Strona:PL Waleria Marrené-Błękitna książeczka 156.jpeg

Z Wikiźródeł, wolnej biblioteki
Ta strona została uwierzytelniona.

Krótka noc letnia była już na schyłku, a złocista łuna, rozpościerając się na wschodniej części widnokręgu, gasiła gwiazdy, rzucając blade światło na ziemię rosą skąpaną. Przy tym niepewnym blasku Natalia dostrzegła Romualda, stojącego w jednemże miejscu, z okiem zwróconem w jej okno.
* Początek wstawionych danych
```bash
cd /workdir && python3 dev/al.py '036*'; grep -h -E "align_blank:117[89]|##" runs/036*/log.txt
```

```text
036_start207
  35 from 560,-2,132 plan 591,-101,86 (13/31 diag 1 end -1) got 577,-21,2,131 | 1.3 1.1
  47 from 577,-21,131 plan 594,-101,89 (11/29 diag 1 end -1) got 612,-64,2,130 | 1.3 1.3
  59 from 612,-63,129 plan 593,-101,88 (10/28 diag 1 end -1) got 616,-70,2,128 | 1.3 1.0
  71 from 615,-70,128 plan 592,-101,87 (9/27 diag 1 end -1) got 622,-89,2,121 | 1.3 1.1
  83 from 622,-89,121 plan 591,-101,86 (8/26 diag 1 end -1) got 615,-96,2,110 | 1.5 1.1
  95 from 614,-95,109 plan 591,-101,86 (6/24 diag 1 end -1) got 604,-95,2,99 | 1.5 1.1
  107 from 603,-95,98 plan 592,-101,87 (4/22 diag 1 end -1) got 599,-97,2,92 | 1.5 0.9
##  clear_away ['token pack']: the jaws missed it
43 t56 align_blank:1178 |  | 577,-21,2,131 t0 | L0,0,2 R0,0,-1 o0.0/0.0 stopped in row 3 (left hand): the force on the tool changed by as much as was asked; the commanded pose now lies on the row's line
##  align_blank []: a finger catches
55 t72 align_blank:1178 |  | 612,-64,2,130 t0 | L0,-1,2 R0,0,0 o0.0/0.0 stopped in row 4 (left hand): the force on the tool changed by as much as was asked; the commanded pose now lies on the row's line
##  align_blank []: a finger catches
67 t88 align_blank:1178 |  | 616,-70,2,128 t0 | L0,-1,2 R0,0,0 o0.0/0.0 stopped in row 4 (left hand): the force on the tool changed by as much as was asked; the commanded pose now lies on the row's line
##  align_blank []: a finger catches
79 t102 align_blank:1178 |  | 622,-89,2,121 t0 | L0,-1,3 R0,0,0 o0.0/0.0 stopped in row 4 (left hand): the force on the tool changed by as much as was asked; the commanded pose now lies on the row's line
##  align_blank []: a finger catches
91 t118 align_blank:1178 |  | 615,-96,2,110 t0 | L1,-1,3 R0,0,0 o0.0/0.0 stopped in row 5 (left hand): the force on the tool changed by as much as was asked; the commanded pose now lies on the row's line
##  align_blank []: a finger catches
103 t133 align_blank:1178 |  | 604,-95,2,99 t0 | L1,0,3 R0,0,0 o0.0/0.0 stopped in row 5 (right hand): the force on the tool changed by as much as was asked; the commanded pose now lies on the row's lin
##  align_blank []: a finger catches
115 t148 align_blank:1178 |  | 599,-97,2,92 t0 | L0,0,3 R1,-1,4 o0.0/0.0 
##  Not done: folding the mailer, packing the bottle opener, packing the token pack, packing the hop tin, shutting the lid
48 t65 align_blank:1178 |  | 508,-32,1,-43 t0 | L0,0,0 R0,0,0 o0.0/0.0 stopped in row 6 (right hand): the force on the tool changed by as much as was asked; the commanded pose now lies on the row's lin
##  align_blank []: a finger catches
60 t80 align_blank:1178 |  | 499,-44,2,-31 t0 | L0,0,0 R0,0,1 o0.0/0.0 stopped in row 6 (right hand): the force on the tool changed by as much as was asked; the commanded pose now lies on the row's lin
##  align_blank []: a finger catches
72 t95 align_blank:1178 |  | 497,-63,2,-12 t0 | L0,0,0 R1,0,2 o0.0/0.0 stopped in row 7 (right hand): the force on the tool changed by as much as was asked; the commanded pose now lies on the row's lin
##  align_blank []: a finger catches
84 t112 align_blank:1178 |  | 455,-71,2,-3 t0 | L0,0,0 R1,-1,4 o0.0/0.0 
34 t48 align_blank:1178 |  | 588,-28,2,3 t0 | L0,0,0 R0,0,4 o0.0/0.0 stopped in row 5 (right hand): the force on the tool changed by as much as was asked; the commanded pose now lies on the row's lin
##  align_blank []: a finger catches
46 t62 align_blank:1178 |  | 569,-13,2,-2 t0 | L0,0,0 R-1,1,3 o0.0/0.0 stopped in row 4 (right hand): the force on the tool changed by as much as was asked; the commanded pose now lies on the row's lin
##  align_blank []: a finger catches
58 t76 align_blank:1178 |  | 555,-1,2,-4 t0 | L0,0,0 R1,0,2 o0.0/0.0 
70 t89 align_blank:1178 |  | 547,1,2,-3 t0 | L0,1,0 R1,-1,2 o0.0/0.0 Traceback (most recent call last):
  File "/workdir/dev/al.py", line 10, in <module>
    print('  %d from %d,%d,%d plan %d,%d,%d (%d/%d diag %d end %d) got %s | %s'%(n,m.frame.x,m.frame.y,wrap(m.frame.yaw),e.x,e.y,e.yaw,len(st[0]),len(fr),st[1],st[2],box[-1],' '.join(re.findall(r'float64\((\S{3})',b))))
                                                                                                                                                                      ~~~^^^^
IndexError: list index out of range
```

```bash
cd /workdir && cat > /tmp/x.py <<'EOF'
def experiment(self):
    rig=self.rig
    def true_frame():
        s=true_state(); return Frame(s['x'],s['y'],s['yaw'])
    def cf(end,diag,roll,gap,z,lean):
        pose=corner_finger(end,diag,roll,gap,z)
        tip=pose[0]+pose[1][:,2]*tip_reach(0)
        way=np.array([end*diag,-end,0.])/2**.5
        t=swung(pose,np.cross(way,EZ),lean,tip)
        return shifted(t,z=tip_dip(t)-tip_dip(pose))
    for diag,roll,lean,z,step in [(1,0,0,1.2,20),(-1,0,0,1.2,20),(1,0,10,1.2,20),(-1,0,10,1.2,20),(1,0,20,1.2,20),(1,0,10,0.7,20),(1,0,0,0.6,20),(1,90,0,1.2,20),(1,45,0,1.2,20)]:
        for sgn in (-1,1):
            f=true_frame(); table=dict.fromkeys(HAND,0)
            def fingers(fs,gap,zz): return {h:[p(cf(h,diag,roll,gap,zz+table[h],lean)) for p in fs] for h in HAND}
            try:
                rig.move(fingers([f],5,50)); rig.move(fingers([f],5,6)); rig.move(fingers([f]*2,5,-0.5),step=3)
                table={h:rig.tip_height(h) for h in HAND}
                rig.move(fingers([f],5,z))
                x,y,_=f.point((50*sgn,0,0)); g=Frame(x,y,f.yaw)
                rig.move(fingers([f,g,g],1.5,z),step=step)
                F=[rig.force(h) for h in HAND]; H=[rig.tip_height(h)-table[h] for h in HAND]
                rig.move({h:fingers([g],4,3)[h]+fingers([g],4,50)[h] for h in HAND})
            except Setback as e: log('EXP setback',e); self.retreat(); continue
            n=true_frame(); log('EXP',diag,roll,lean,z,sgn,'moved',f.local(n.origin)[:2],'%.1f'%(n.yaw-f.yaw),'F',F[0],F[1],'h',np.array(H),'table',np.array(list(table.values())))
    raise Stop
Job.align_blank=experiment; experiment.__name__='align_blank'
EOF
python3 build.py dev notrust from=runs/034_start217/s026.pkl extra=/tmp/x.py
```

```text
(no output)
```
Wówczas nakreśliła bez namysłu następujące wyrazy:
„Jedź, zatrzymaj się w K. dzień cały, a następnej nocy czekaj na mnie za parkiem głogowskim w miejscu, gdzie rzeka z niego wypływa. Świat przed nami; po dwunastej będę z tobą“.
Romuald widząc, że pisze, uspokojony ciszą, panującą w całym pałacu, podszedł pod okno. Natalia zdjęła z palca pierścionek, pamiątkę po matce, który zawsze nosiła, obwinęła go w swój bilecik i rzuciła z okna. On pochwycił go wlot, ucałował ze czcią namiętną i zniknął znowu w gęstwinie parku.
Natalia chwilę jeszcze stała w oknie, jakby odurzona tem co czyniła, potem po cichu cała drżącą, powróciła na łóżko i tym razem usnęła snem kamiennym, snem młodości, po strasznych wzruszeniach dnia tego.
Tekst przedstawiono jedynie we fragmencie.